Earlier this week, farming and some conservation groups announced that they had come to a deal to link eligibility for crop insurance premium subsidies to compliance with conservation measures. In return, in one of the great sell-outs in modern times, the conservation groups agreed not to push for payment limits or means testing on farm subsidies.
But it seems that the new link between conservation and government support for crop insurance has angered the House Agriculture Committee Chairman, Frank Lucas. From the DTN Ag Policy Blog yesterday:
Lucas, a Republican from Oklahoma, told DTN off the House floor Wednesday that he has a philosophical problem with various lobby groups "tying strings to how farmers farm" and dictating terms to producers when the farm bill is supposed to be about raising food and fiber.
"My perspective has always been, very sincerely, if a farm bill is about raising food --- and I know 80% of it now is about making sure people have enough to eat, helping them buy their food --- but if it is about raising food, farmers should have the tools to raise the food and fiber," Lucas said. "And if you engage in whole series of things, such as you can't get crop insurance unless you plant in a certain way, on a certain day, in a certain direction, or you can't access a variety of other programs, then we aren't having a farm bill that helps farmers raise food and fiber, but we have a social tool here that's used to direct how farmers use their lives and conduct their business." [emphasis added]

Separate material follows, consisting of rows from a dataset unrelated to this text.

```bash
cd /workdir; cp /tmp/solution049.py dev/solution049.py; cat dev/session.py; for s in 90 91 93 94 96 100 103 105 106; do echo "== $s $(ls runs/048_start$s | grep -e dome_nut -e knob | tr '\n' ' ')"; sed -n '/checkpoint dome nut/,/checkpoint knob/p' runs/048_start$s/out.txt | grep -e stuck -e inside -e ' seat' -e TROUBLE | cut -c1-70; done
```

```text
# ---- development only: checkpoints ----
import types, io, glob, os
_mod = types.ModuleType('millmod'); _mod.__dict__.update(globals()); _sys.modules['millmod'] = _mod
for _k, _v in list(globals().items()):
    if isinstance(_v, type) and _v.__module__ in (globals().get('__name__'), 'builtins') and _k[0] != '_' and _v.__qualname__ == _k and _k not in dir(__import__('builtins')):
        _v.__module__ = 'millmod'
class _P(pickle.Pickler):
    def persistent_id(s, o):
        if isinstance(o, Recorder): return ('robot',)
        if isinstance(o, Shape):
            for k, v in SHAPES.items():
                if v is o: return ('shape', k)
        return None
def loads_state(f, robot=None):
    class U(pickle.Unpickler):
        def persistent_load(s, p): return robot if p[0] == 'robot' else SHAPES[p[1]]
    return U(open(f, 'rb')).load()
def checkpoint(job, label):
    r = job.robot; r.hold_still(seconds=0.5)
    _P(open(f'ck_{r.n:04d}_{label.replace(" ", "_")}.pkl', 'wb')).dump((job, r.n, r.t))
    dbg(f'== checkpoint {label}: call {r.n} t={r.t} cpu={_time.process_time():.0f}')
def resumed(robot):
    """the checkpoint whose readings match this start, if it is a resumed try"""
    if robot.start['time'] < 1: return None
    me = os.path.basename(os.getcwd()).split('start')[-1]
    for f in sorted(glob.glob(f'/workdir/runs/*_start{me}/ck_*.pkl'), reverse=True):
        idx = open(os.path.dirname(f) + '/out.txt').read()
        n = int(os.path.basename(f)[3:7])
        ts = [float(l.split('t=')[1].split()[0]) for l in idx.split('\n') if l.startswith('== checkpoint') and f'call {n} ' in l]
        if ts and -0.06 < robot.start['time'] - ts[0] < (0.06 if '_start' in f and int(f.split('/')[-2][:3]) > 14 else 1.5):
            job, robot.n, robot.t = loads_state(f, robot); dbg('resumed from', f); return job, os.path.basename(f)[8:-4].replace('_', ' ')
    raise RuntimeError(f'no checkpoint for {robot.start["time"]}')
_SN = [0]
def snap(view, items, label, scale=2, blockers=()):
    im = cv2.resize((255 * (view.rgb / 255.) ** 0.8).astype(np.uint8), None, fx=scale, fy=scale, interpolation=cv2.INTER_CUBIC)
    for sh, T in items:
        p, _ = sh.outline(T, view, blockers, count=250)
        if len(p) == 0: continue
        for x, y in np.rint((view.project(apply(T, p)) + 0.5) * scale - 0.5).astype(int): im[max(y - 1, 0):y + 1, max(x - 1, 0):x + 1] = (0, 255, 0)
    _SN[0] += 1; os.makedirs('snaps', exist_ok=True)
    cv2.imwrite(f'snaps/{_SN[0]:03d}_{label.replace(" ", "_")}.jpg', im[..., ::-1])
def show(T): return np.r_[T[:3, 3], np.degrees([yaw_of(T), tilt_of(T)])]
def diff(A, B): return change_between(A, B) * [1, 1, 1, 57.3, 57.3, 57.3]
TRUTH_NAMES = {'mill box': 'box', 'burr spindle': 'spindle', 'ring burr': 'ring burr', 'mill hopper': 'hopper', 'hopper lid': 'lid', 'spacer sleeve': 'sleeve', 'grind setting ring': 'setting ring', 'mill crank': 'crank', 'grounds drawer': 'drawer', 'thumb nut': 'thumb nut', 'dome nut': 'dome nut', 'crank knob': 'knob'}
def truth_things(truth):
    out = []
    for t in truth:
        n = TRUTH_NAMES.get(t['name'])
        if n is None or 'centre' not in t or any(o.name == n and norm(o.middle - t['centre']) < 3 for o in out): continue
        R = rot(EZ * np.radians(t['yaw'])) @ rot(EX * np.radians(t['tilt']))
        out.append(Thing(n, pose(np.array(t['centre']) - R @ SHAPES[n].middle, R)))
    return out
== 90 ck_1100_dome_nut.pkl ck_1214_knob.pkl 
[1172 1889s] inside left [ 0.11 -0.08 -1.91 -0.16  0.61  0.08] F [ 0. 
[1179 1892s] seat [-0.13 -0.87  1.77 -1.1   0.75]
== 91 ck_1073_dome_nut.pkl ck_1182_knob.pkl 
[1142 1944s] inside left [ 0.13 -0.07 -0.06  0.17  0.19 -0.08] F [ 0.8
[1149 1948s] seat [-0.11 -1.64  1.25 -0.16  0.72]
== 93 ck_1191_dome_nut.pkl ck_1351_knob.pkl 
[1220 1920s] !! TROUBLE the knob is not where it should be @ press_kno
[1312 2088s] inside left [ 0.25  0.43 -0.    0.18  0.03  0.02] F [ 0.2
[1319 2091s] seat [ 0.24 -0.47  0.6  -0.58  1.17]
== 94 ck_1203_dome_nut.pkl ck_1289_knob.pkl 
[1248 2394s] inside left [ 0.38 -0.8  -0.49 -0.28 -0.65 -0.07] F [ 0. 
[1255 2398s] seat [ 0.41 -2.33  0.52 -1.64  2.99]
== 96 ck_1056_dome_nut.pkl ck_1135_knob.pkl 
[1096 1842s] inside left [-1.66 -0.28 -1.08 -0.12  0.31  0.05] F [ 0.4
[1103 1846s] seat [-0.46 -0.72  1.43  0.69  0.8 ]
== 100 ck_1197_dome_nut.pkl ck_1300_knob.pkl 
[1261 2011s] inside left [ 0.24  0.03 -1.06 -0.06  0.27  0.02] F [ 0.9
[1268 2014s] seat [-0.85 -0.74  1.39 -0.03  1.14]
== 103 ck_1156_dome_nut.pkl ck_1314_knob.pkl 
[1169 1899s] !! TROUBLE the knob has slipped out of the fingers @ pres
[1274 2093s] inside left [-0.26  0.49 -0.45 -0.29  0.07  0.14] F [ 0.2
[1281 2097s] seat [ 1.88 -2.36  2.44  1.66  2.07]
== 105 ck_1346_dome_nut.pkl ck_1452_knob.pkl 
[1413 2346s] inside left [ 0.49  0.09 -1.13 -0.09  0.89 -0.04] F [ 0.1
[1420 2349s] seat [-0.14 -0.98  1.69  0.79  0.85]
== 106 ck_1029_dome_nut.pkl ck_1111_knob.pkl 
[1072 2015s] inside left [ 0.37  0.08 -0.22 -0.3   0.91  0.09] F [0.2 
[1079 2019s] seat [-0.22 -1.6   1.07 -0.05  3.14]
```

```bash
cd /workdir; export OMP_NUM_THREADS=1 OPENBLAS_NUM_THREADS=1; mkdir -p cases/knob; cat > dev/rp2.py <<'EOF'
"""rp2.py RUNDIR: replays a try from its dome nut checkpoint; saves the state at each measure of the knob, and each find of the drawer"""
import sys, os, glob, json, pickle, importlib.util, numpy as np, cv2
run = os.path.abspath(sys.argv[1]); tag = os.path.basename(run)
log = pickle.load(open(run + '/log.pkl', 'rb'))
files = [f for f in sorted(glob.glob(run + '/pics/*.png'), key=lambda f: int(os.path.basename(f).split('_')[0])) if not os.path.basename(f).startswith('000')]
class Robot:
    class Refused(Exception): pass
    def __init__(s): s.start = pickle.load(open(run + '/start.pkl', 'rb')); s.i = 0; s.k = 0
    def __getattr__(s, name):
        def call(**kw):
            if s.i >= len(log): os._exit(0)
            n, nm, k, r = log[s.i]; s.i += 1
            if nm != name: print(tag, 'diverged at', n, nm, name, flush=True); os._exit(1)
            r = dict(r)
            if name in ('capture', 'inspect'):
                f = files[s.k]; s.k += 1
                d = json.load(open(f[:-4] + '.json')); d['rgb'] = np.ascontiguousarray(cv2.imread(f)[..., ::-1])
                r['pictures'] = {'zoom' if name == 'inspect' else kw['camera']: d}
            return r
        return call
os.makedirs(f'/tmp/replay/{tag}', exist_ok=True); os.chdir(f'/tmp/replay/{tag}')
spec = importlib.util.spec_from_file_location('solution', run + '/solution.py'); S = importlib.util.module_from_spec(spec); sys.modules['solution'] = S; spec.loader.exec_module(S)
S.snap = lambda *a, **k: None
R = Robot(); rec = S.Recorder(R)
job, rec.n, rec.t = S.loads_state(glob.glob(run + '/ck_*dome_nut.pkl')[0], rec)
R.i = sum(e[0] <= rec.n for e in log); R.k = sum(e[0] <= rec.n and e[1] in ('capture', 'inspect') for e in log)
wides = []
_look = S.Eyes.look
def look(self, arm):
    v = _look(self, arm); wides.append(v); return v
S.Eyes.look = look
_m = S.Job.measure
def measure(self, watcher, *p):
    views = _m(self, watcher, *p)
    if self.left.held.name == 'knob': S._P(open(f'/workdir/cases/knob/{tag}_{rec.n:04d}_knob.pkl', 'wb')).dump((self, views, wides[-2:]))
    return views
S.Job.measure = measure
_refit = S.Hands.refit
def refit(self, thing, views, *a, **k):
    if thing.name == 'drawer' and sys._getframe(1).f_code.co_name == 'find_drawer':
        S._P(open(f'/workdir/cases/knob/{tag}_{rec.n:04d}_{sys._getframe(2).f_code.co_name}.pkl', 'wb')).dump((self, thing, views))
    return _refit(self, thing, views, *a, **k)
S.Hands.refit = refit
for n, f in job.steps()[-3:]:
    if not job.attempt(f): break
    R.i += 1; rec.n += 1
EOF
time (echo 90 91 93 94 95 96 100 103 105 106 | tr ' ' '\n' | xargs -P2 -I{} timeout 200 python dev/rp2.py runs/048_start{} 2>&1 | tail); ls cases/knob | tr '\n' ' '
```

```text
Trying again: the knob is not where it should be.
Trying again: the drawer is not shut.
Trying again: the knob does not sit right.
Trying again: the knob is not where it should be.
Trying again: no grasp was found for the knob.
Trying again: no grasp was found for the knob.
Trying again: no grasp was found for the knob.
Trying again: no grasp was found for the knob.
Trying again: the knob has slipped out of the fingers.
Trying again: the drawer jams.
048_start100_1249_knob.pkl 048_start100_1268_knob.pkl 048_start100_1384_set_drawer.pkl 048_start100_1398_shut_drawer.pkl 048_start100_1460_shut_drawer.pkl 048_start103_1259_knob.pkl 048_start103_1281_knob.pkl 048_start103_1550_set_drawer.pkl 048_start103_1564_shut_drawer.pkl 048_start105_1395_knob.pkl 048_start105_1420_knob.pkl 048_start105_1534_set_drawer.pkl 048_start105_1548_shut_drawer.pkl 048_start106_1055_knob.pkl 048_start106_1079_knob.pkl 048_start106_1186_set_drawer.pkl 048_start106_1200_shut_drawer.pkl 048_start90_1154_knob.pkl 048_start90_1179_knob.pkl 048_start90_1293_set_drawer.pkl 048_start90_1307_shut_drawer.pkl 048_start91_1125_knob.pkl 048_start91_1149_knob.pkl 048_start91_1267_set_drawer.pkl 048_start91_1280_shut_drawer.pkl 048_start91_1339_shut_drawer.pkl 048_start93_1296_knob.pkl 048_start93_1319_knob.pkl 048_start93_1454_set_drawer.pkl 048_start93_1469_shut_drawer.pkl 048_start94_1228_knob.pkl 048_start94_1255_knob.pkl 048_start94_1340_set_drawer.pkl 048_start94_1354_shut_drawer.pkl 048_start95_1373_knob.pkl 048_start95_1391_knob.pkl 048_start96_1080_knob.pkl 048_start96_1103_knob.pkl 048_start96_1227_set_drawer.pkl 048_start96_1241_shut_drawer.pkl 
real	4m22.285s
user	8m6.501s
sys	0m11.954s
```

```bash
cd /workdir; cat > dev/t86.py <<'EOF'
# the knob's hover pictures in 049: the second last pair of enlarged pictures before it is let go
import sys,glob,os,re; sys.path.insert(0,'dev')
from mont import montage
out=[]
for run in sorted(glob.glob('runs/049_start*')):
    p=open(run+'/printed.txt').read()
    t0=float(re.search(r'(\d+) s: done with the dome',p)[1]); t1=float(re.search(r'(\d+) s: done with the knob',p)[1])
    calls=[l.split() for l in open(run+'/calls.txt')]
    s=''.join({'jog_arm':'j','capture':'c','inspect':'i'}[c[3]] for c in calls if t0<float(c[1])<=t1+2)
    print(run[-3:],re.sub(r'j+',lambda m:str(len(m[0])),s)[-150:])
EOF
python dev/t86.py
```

You'll excuse me if I am having trouble summoning much sympathy for your special interest friends, Mr Lucas. It's just that I feel that having to accept inconvenient conditions should be expected when you suck at the government teat. The Farm Bill was designed as a social tool, and you and your colleagues over the years have added more "social tools" like food stamps, environmental programs and energy subsidies in order to secure sufficient votes for your pork. Complaining now that all these other people are ruining your party is, to say the least, a bit rich.
If farmers don't want to be directed on "how [they] use their lives and conduct their business," then I suggest they start sending their cheques back. Ending farm programs will truly Free the Farm.